We used a dynamically scaled mechanical model of the fruit fly Drosophila melanogaster to study how changes in wing kinematics influence the production of unsteady aerodynamic forces in insect flight. We examined 191 separate sets of kinematic patterns that differed with respect to stroke amplitude, angle of attack, flip timing, flip duration and the shape and magnitude of stroke deviation. Instantaneous aerodynamic forces were measured using a two-dimensional force sensor mounted at the base of the wing. The influence of unsteady rotational effects was assessed by comparing the time course of measured forces with that of corresponding translational quasi-steady estimates. For each pattern, we also calculated mean stroke-averaged values of the force coefficients and an estimate of profile power. The results of this analysis may be divided into four main points.

(i) For a short, symmetrical wing flip, mean lift was optimized by a stroke amplitude of 180° and an angle of attack of 50°. At all stroke amplitudes, mean drag increased monotonically with increasing angle of attack. Translational quasi-steady predictions better matched the measured values at high stroke amplitude than at low stroke amplitude. This discrepancy was due to the increasing importance of rotational mechanisms in kinematic patterns with low stroke amplitude.

(ii) For a 180° stroke amplitude and a 45° angle of attack, lift was maximized by short-duration flips occurring just slightly in advance of stroke reversal. Symmetrical rotations produced similarly high performance. Wing rotation that occurred after stroke reversal, however, produced very low mean lift.

(iii) The production of aerodynamic forces was sensitive to changes in the magnitude of the wing’s deviation from the mean stroke plane (stroke deviation) as well as to the actual shape of the wing tip trajectory. However, in all examples, stroke deviation lowered aerodynamic performance relative to the no deviation case. This attenuation was due, in part, to a trade-off between lift and a radially directed component of total aerodynamic force. Thus, while we found no evidence that stroke deviation can augment lift, it nevertheless may be used to modulate forces on the two wings. Thus, insects might use such changes in wing kinematics during steering maneuvers to generate appropriate force moments.

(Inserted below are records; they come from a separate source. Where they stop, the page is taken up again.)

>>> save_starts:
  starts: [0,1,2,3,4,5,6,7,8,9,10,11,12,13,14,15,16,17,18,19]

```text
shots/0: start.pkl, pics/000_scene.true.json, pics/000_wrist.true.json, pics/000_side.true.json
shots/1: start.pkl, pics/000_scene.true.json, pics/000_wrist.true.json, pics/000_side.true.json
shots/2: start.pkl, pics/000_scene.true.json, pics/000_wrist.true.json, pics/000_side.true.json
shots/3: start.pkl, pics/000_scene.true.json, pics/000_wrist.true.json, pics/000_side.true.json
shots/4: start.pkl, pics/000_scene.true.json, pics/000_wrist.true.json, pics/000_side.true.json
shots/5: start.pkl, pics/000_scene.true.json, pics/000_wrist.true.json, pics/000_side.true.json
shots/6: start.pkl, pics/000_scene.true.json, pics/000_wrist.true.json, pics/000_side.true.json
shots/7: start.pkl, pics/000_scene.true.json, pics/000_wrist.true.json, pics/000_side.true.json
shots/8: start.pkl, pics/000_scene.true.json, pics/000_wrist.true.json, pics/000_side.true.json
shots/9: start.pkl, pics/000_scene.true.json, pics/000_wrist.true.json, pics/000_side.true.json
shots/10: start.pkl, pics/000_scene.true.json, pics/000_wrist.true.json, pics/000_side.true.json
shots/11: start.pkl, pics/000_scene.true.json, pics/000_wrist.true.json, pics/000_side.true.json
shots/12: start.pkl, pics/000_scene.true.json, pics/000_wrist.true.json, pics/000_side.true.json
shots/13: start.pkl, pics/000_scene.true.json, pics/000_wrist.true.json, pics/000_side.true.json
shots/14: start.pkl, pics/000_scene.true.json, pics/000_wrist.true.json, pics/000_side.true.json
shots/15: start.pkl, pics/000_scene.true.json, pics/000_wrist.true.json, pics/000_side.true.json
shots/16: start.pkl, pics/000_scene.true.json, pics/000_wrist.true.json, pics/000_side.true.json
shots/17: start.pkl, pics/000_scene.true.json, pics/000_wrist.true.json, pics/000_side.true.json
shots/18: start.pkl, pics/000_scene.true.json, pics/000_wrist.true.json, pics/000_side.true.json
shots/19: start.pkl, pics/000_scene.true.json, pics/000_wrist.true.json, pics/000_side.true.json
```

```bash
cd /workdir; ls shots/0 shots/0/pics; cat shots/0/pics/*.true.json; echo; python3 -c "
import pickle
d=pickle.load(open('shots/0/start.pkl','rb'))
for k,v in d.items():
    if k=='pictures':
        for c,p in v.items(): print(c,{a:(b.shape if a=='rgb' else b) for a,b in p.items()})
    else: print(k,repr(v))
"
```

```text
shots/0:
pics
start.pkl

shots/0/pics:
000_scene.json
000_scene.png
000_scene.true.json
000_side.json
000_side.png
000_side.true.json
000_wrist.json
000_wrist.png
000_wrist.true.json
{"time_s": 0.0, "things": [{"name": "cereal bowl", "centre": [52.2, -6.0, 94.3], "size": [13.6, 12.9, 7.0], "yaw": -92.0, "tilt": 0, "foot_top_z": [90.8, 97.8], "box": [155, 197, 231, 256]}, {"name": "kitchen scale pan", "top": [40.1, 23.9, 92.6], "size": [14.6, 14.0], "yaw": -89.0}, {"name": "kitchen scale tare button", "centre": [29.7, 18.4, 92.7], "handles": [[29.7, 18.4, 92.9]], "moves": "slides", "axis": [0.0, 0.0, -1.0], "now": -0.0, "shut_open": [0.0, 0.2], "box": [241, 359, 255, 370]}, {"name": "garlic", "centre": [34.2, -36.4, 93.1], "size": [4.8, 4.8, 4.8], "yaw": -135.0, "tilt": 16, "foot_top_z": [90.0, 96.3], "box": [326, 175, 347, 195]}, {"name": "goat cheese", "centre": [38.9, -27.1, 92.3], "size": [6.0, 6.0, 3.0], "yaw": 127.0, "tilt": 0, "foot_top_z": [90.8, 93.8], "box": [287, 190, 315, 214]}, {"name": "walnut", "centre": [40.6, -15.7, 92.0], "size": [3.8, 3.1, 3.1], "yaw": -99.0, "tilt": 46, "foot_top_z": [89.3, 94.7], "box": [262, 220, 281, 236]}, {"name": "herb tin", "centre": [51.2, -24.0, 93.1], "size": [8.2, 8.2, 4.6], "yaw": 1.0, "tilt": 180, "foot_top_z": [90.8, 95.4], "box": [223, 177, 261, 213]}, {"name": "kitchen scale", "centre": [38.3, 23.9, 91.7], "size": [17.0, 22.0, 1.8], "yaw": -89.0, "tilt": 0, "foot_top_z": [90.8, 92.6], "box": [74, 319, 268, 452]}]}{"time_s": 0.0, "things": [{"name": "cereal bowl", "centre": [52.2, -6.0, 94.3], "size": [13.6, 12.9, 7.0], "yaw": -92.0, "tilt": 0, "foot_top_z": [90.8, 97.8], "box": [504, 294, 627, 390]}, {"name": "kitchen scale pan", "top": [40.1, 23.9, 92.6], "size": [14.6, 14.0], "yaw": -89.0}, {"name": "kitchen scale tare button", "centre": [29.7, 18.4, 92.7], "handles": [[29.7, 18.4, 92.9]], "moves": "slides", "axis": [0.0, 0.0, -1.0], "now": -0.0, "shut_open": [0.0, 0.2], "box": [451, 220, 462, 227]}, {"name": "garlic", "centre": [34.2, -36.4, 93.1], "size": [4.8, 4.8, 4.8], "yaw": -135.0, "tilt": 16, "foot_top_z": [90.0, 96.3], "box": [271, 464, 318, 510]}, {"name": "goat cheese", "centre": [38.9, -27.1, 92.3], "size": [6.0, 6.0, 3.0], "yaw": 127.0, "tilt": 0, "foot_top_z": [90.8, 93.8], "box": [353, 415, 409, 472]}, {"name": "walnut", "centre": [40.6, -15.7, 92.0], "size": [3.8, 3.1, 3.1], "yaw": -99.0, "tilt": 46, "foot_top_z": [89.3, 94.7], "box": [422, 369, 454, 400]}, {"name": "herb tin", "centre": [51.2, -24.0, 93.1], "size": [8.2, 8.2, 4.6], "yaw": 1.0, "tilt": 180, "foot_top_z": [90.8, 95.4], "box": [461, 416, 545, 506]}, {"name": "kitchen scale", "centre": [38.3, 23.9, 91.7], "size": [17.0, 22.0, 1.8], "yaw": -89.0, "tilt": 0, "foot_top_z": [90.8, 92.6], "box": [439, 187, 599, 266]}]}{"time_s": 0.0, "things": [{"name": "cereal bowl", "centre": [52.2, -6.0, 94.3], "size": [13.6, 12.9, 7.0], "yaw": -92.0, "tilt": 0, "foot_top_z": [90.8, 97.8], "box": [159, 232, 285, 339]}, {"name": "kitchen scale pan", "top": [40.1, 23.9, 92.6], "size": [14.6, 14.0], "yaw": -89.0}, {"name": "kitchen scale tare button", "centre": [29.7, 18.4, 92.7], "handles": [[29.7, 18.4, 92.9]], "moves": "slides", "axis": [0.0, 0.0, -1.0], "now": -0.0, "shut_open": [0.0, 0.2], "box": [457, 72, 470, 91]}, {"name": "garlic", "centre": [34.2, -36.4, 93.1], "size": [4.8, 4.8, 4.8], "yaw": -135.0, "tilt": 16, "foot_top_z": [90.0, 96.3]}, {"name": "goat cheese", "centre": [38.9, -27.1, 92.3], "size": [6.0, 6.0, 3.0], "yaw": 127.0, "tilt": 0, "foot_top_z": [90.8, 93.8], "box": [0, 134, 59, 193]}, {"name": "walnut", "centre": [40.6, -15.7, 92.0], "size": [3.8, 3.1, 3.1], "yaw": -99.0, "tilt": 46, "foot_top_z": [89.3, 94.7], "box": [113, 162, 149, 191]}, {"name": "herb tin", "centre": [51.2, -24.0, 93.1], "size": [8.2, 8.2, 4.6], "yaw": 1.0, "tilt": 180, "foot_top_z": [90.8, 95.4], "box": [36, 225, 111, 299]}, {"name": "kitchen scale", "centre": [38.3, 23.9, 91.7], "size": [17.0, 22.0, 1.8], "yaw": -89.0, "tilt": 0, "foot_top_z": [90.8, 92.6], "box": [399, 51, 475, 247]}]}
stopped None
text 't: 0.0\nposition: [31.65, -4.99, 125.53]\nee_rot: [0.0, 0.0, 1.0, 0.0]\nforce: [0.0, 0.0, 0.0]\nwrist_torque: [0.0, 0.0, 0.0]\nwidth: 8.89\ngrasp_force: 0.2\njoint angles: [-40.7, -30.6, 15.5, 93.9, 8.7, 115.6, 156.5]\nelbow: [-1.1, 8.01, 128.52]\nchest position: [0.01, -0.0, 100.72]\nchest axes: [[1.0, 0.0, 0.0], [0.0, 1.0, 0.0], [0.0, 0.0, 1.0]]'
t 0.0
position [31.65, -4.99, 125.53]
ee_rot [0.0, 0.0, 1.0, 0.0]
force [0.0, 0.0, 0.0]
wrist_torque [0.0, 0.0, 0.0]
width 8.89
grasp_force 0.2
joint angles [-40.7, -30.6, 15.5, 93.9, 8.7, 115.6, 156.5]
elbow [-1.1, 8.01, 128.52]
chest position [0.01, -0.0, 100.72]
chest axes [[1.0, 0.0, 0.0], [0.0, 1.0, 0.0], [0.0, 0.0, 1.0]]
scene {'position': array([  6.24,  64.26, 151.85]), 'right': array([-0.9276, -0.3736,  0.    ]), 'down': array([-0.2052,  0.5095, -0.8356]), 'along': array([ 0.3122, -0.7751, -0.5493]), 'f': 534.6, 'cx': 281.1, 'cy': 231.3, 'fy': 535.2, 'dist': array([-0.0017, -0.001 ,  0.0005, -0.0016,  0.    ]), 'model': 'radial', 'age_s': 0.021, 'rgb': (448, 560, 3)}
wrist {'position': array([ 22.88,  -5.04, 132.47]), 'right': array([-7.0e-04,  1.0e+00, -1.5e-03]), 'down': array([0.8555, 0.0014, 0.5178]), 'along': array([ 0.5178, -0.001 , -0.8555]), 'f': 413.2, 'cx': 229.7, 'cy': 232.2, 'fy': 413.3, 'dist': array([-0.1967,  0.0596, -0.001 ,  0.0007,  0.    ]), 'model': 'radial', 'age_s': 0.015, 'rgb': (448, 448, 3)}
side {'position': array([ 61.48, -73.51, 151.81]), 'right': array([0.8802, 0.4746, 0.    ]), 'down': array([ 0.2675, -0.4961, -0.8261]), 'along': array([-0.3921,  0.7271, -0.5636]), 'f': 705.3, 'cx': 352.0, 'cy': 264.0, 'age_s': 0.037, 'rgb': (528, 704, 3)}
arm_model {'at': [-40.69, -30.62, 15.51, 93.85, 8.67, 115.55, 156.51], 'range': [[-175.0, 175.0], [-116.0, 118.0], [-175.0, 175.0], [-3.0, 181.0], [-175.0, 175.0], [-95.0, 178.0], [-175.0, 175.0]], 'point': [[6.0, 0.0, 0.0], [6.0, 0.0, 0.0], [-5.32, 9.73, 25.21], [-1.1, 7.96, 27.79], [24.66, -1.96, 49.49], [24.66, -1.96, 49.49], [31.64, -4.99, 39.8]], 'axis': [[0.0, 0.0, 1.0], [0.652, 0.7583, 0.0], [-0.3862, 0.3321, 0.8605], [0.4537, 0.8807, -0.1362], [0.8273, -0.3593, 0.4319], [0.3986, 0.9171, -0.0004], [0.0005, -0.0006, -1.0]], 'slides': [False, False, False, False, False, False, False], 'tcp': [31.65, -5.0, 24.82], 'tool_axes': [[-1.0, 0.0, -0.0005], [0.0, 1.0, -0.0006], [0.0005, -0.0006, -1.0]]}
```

(iv) While quasi-steady estimates failed to capture the time course of measured lift for nearly all kinematic patterns, they did predict with reasonable accuracy stroke-averaged values for the mean lift coefficient. However, quasi-steady estimates grossly underestimated the magnitude of the mean drag coefficient under all conditions. This discrepancy was due to the contribution of rotational effects that steady-state estimates do not capture. This result suggests that many prior estimates of mechanical power based on wing kinematics may have been grossly underestimated.